One of the few completely positive reviews is from Adam Feldman, TimeOut New York: “…although the stories tend to resolve on awww-inspiring notes, All In is first and foremost funny…”
Rich’s stories have all been published previously, some in the New Yorker magazine, most in collections of his humor pieces; most of these are also audiobooks – Man Seeking Woman: And Other Love Stories(2013) Spoiled Brats (2014) Hits and Misses (2018) New Teeth (2021), Glory Days (2024.) The latest one is narrated by John Mulaney, who will be one of the quartet of “All In” story-readers through January 12. Most of the others are read by Rich himself, who doesn’t consider himself a performer but has been in the public eye for some fifteen year. For four years in his early twenties, he was a staff writer on “Saturday Night Live,” which was at about the same time he began writing for the New Yorker, and getting book contracts from Random House. Rich has read his stories aloud on various talk shows, which are available online.

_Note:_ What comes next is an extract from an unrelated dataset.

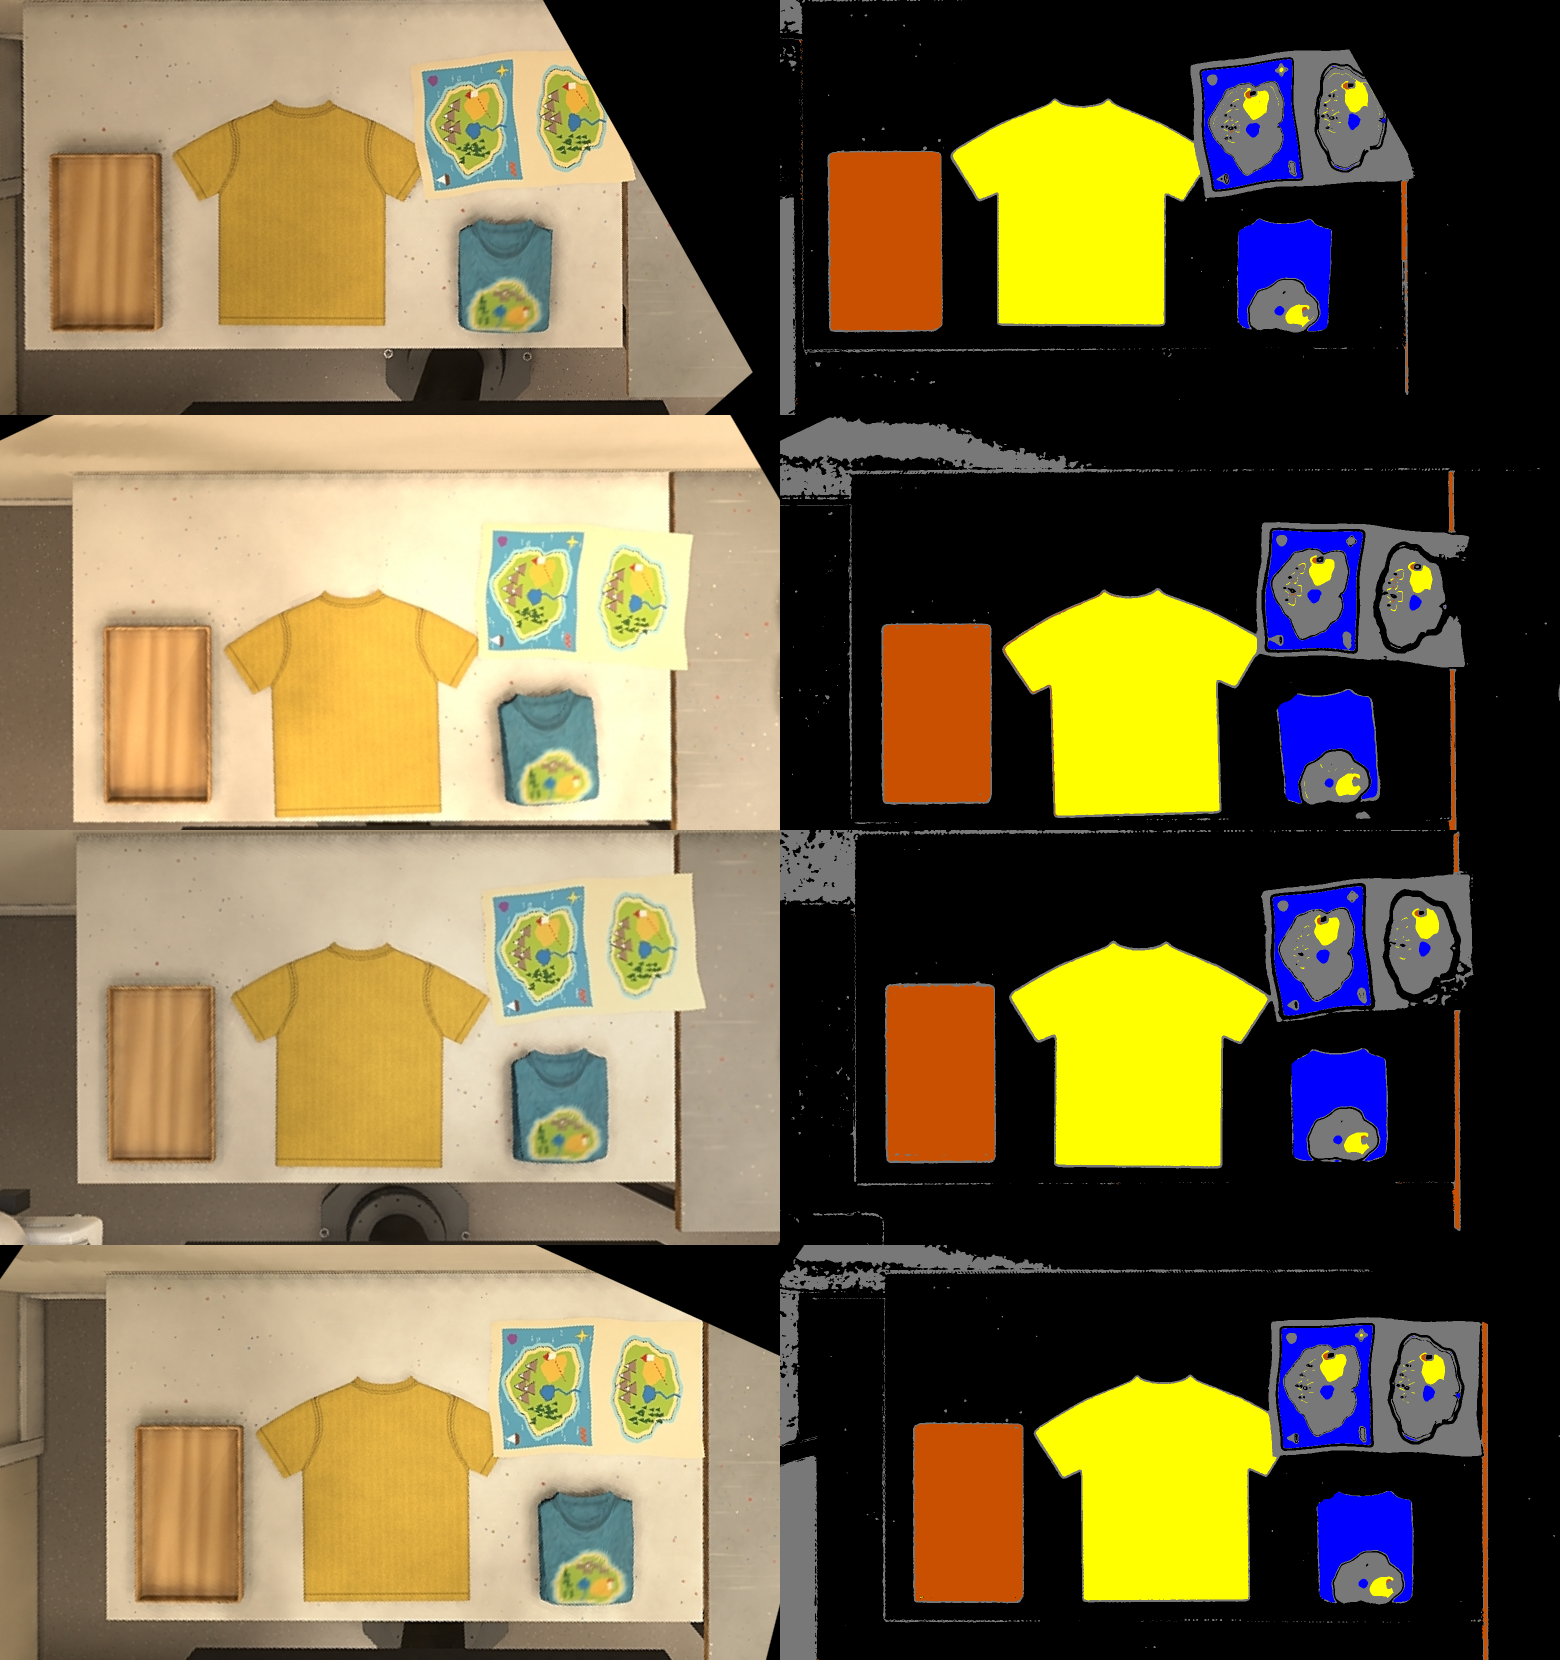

All of which means you can read and even hear Rich’s stories without going to “All In.”
I say this because I didn’t go to “All In.” Although I’ve been invited as a critic to review every other show on Broadway this season, I was not invited to review “All In.” You would think Simon Rich, at least, might be sympathetic to reviewers; he’s the son of a notorious one, Frank Rich. But I doubt he was the person making the decision.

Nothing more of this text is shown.